We cannot remember how we lived without her. We cannot fathom that she came to us. Our silver sibyl is here. She could have Paris. She could have all seven seas. But the sweetest spirit on the surface of the earth is at Tabby’s Place, loving us.

She does tumbling runs for the sheer joy of our love. She hurdles Hips, our Lobby’s great white rhinoceros. She knows she is an oracle, but she holds her mysticism lightly. She gallops with the giddy and dotes on the despairing. She is empathy in a cloak of glitter, the caretaker to the caretakers. She stares into our eyes as though she has found the reason she was born.
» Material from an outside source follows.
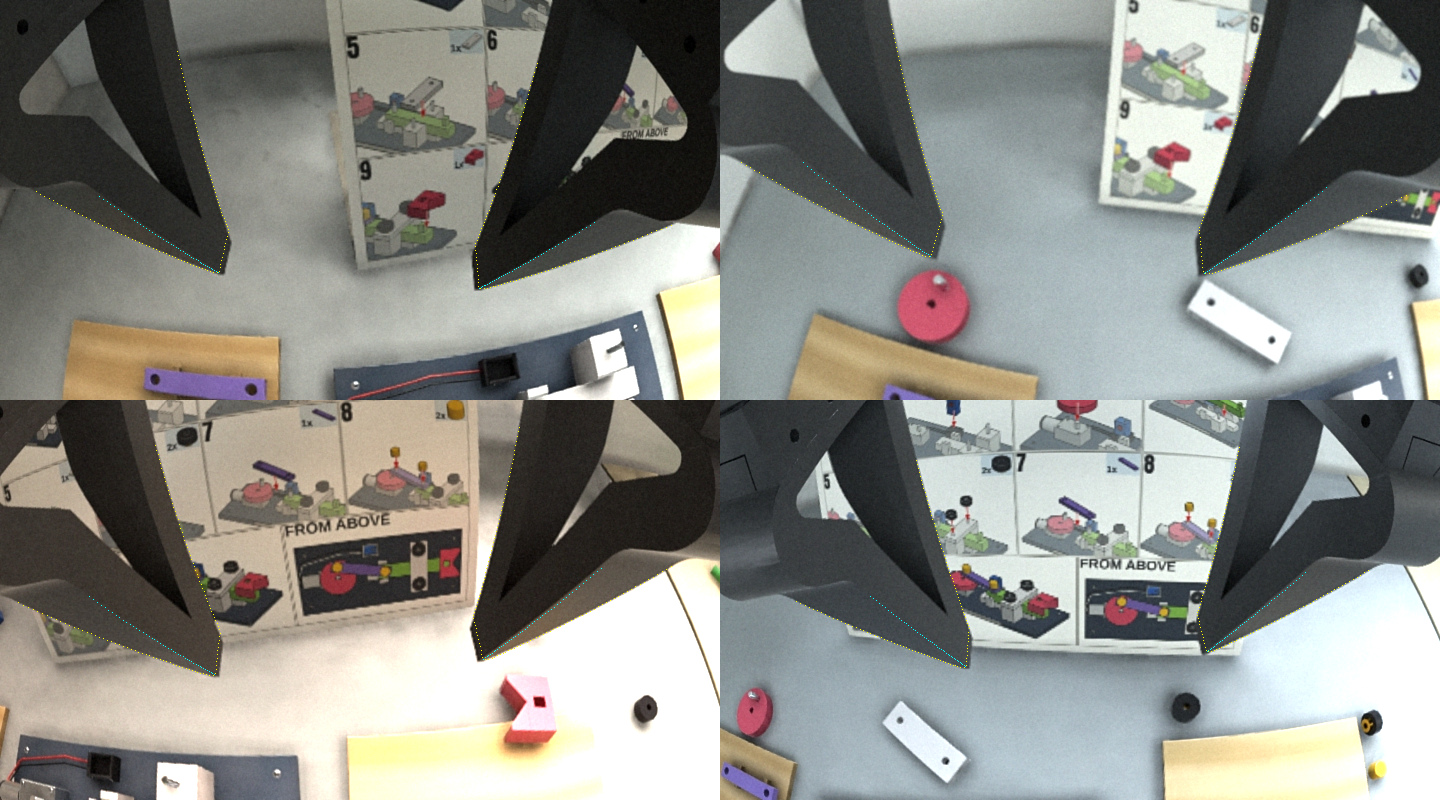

But we have seen that stare before.

On January 24, we were innocent. We had not seen a silver cat disappearing like a vapor. No nightmare had prepared us for the pain of earth’s gentlest girl. No eye contact had gripped our hearts like the gaze of the dying Prescott.

We cuddle in the comforter of forgetfulness, but Prescott was dying on January 25th. She knew this, and she spent her final strength making deliberate “muffins” in the air, paws as rhythmic as a psalm. She stared into each of our eyes, willing her love to land. She had nothing left to give, and she gave us her love.

This is Prescott Power: the love that outlasts, outlives, and outrages the darkness.

The emergency veterinarians gave us no hope. You know the story: Prescott’s injuries were “incompatible with life.”

Prescott and life had a separate agreement.

Prescott and life have been doing deals ever since. They rearrange the alphabet and the architecture, installing skylights on the face of the dark. If all your love letters have fallen to the floor, and you cannot find one line of poetry, report to Prescott. Whether she is feeling silly or sympathetic (her twin core competencies), she will write you a new sonnet. Whether in your arms or galloping infinity signs around your ankles, she will unplug the terrible from your day.

How can she love our species so much, when one of our own inflicted such agony?

I don’t believe Prescott has forgotten January 25, 2023. She cannot run from the reminder in her own tail. It hangs limp as linguini, never again to fly high as a pennant.

Prescott has not forgotten. She has simply built her queendom under another flag. She has seen the abyss, and she has seen the light, and she has chosen where to fix her gaze.

She is too busy basking in the wonderful to take trips to the terrible. She is revered as a queen by legends in scrubs and blue jeans. She is alive in a time of veterinary excellence and squeeze-poultry. She has been united with the noble noodlehead who was destined to be her great love.

(I will let the reader decide if I refer to Hips or myself.)

(I will remind the reader that, if you are noble enough to be a noodlehead, you are Prescott’s great love.)

Formally, Prescott was born c. July 2021. I will play along with this, but I’m not really buying it. Prescott precedes us. Prescott waits for us. Prescott promises that there is life abundant in a terrible, wonderful day.